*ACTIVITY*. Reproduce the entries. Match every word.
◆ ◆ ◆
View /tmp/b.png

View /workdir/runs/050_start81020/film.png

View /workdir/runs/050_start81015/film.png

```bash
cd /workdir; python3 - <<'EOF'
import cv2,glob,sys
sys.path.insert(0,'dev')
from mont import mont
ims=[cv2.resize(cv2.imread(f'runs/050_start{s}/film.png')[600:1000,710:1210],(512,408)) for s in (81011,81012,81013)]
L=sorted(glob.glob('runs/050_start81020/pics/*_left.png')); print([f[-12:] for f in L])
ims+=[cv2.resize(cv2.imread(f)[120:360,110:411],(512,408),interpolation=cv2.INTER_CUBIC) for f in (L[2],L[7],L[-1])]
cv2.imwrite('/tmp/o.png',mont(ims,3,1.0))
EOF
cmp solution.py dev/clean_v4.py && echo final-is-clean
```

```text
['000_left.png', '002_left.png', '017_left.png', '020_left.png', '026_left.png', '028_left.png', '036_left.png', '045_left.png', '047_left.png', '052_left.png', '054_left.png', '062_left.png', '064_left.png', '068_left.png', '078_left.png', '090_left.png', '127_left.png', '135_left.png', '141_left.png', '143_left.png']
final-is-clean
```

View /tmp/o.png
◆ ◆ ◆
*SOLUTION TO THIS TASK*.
View /tmp/b.png

View /workdir/runs/050_start81020/film.png

View /workdir/runs/050_start81015/film.png

```bash
cd /workdir; python3 - <<'EOF'
import cv2,glob,sys
sys.path.insert(0,'dev')
from mont import mont
ims=[cv2.resize(cv2.imread(f'runs/050_start{s}/film.png')[600:1000,710:1210],(512,408)) for s in (81011,81012,81013)]
L=sorted(glob.glob('runs/050_start81020/pics/*_left.png')); print([f[-12:] for f in L])
ims+=[cv2.resize(cv2.imread(f)[120:360,110:411],(512,408),interpolation=cv2.INTER_CUBIC) for f in (L[2],L[7],L[-1])]
cv2.imwrite('/tmp/o.png',mont(ims,3,1.0))
EOF
cmp solution.py dev/clean_v4.py && echo final-is-clean
```

```text
['000_left.png', '002_left.png', '017_left.png', '020_left.png', '026_left.png', '028_left.png', '036_left.png', '045_left.png', '047_left.png', '052_left.png', '054_left.png', '062_left.png', '064_left.png', '068_left.png', '078_left.png', '090_left.png', '127_left.png', '135_left.png', '141_left.png', '143_left.png']
final-is-clean
```

View /tmp/o.png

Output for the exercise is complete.